Nov 10th, 1999 3 min read

Former Director, Executive Branch Relations

Virginia is the former Director of Executive Branch Relations.

Tell me, does your teenager ever dress sloppily? Feel isolated? Get average grades? Listen to music with violent lyrics? If so, perhaps you think he or she is going through the normal pangs of adolescence. But the U.S. Bureau of Alcohol, Tobacco and Firearms (BATF) has a different view: Your son or daughter is a potential felon whose every word and deed should be tracked by school officials.

The first week of December, BATF will roll out in 25 schools a national field program that the agency says will help identify children at risk of committing violent acts. The program offers an updated version of "Mosaic 2000," a computer system government agencies have used for years to profile potentially dangerous individuals. BATF officials see Mosaic as a high-tech way of furthering their mission to "effectively contribute to a safer America by reducing the future number and cost of violent crimes."

It's understandable, in the wake of the school shootings in Littleton, Colo., and elsewhere, that government officials and school administrators want to find a way to prevent future violence. But even if Mosaic can be reliably adapted for use in grade schools and high schools throughout the country-a proposition some education professionals doubt-it seems likely the program will wind up targeting innocent kids.

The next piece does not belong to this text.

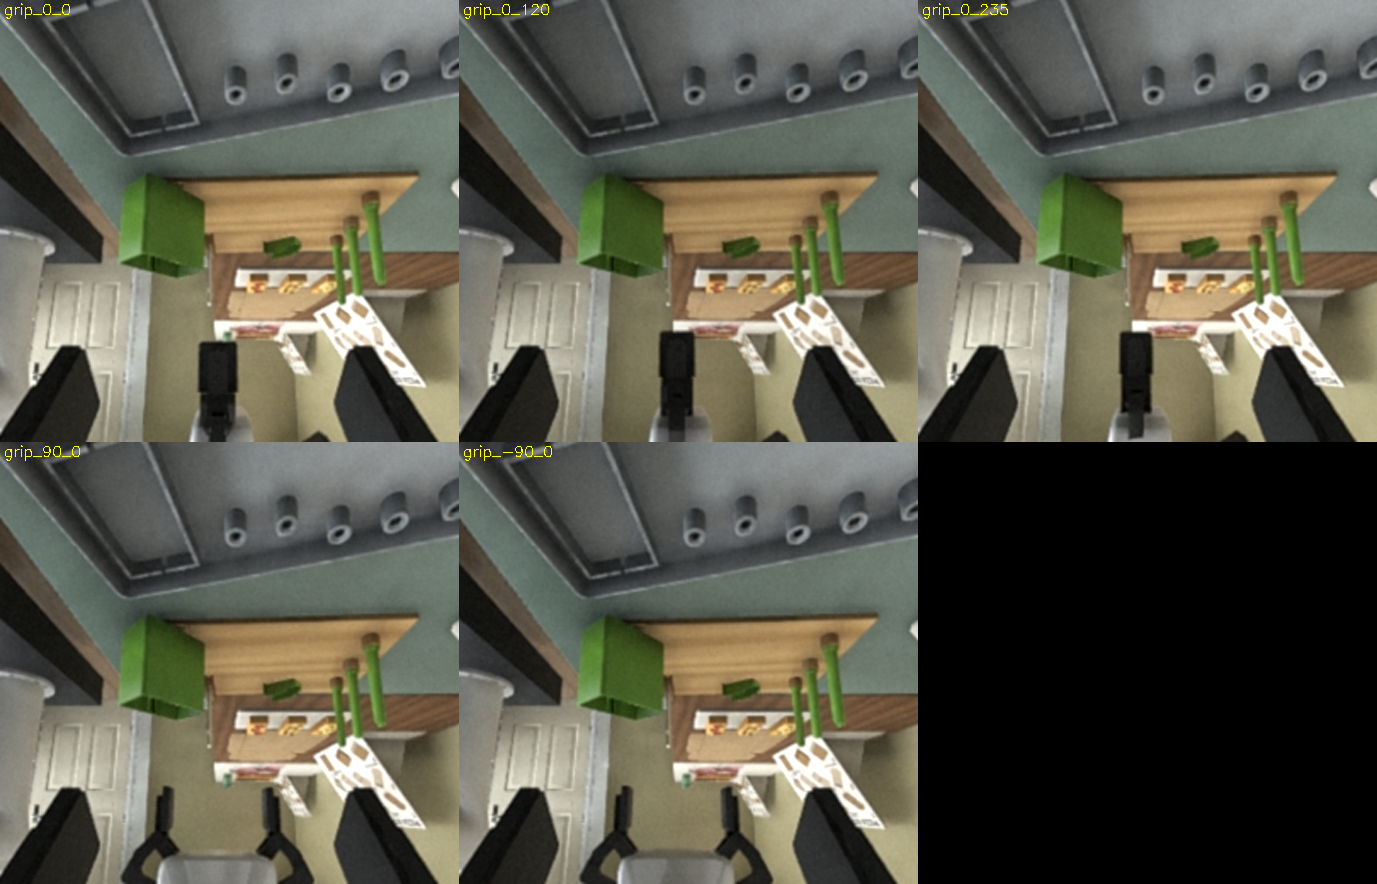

Here's how it works: Mosaic's computer-assisted evaluation system presents a series of questions and a range of possible answers. Your son's or daughter's answers are rated on a scale of 1 (low potential for violence) to 10 (high potential for violence). School officials then make a "threat assessment" using statistical information gathered from a large database.

The future felon, according to Mosaic's web page, is likely to be a boy of above-average intelligence who presents a normal appearance. Questions include whether there's a gun in the child's home or any friend's home, whether the child is a victim of "abuse," whether he has any interest in themes of power and violence, whether he shows any social isolation, whether he keeps secrets from adults, and whether he has unstable self-esteem.

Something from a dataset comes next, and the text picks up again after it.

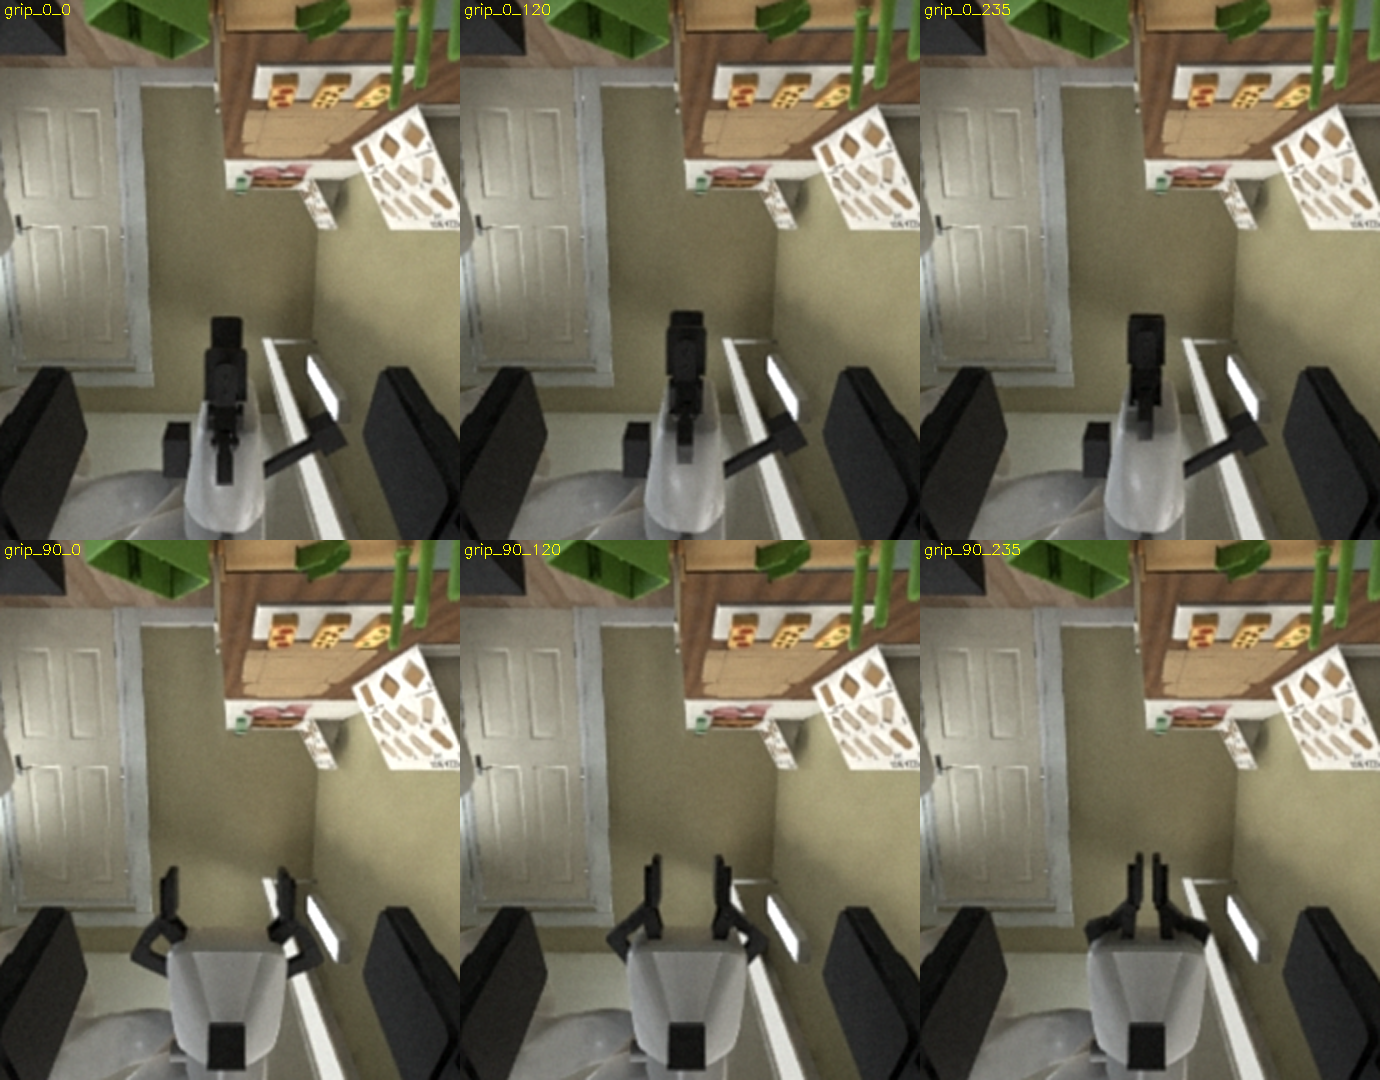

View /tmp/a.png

Anyone casting such a broad net may indeed capture a future violent child, but many otherwise normal kids will be unfairly tagged as well-just as nets designed to catch tuna also catch dolphins. As Kevin Dwyer, president of the National Association of School Psychologists, warns in a recent U.S. News & World Report article, Mosaic uses generalized profiles that could apply to any kid stricken with nothing more serious than normal teenage angst.

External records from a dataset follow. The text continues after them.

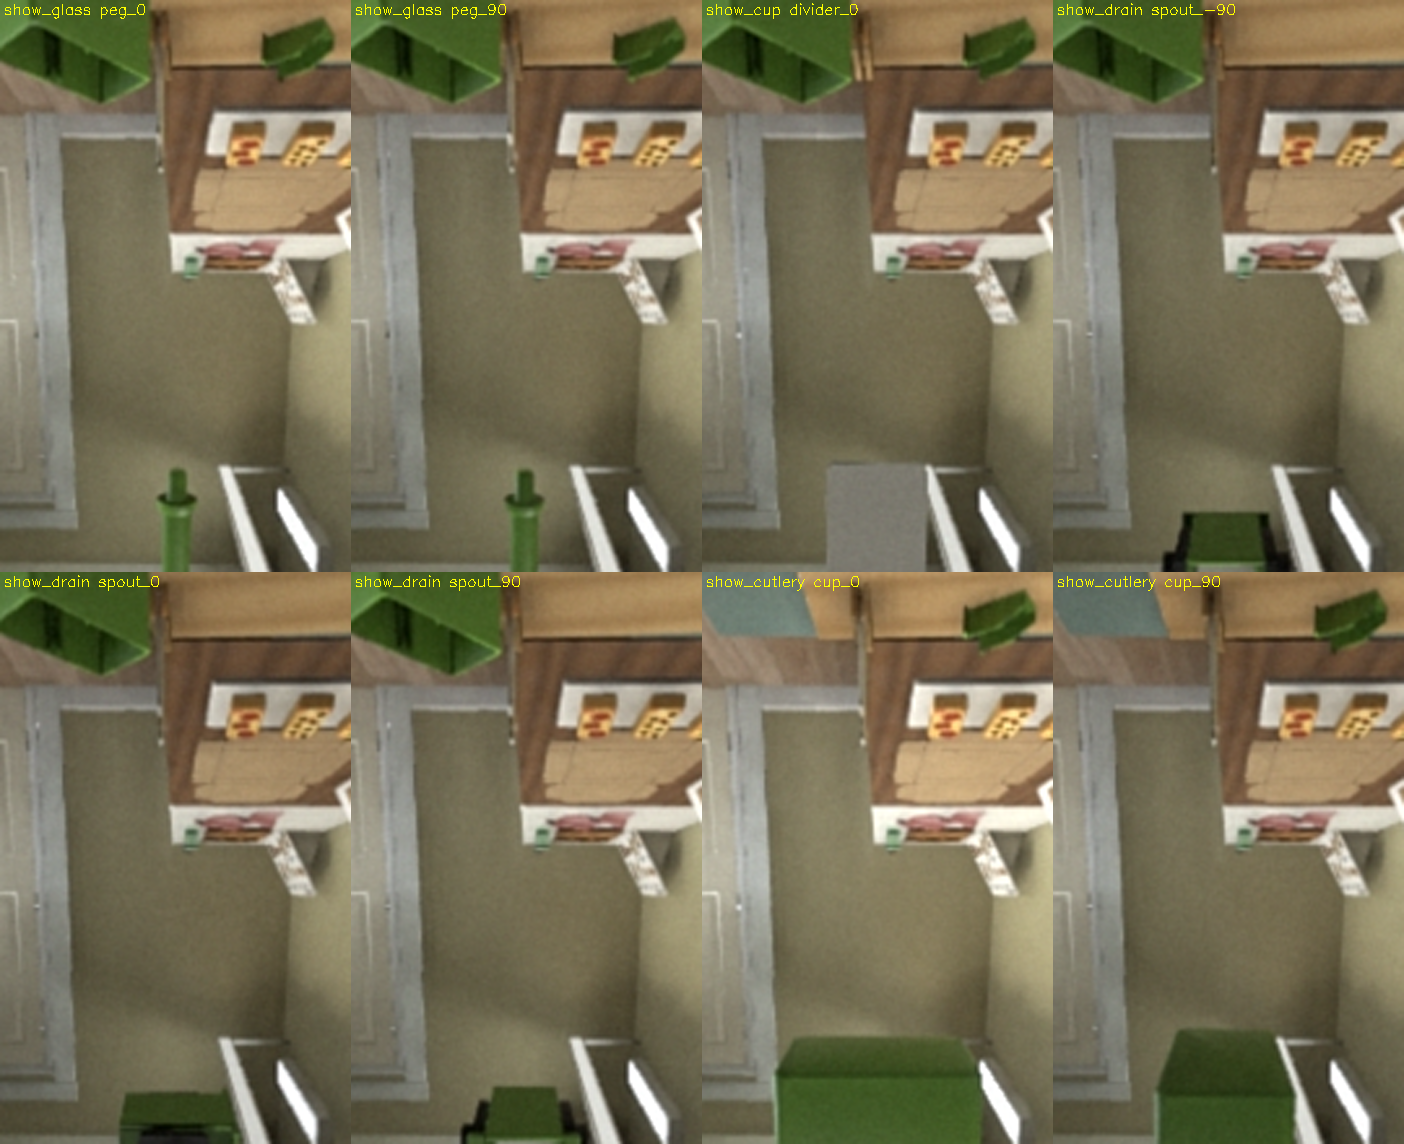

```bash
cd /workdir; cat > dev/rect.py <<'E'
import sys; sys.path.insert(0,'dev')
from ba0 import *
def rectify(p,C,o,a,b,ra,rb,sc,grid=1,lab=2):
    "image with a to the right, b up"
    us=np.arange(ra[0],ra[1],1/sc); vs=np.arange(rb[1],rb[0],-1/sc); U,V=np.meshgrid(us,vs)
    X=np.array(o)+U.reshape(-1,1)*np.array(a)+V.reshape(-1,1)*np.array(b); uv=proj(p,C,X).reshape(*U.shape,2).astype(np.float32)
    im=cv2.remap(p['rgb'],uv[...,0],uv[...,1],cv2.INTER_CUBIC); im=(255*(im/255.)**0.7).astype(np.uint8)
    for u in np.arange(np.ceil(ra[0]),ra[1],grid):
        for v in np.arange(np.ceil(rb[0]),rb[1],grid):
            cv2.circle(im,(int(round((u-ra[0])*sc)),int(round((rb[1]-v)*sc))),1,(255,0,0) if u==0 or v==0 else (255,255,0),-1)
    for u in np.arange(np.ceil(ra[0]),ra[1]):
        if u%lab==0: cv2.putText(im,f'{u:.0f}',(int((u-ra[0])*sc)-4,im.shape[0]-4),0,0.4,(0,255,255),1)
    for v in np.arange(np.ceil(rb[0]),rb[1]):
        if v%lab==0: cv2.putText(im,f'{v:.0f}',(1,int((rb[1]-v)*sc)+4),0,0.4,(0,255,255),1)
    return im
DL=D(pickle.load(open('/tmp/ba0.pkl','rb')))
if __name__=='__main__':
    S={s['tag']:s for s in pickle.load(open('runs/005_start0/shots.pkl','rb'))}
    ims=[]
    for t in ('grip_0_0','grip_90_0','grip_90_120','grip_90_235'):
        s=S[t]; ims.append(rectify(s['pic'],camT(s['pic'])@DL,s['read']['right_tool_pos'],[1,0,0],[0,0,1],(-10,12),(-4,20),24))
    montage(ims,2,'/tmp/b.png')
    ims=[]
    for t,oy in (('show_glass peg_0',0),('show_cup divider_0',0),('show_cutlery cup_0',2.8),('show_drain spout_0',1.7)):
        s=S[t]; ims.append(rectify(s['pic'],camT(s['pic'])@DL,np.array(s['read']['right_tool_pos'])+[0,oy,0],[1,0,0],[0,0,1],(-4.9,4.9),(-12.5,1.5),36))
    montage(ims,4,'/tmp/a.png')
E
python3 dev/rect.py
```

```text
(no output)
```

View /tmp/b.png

Indeed, applying to children profiling techniques normally reserved for criminals, without any evidence that such methods can successfully predict "future" criminals, is a large step to take in a free society. Profiles are clumsy tools, and while Mosaic may improve upon techniques used haphazardly by well-meaning school officials, it could still get things wrong. With a sophisticated-looking computer model, an innocent child could have suspicious adults tracking him simply because he chased the girls at recess, picked the wings off a dragonfly, or enjoyed a game of laser tag at a classmate's birthday party.

Then there are the important unanswered questions about the program. For example, will a score be assigned to each kid, or just to those identified as possible future felons? If a child is given a high score, will parents be notified of the heightened scrutiny their child is drawing? Does Mosaic's manufacturer have any experience predicting which children will turn violent? What happens with the Mosaic results-are they expunged at some later date or stored permanently? And how will this program differ from the 117 other federal programs (annual price tag: $4.4 billion) currently aimed at at-risk youth?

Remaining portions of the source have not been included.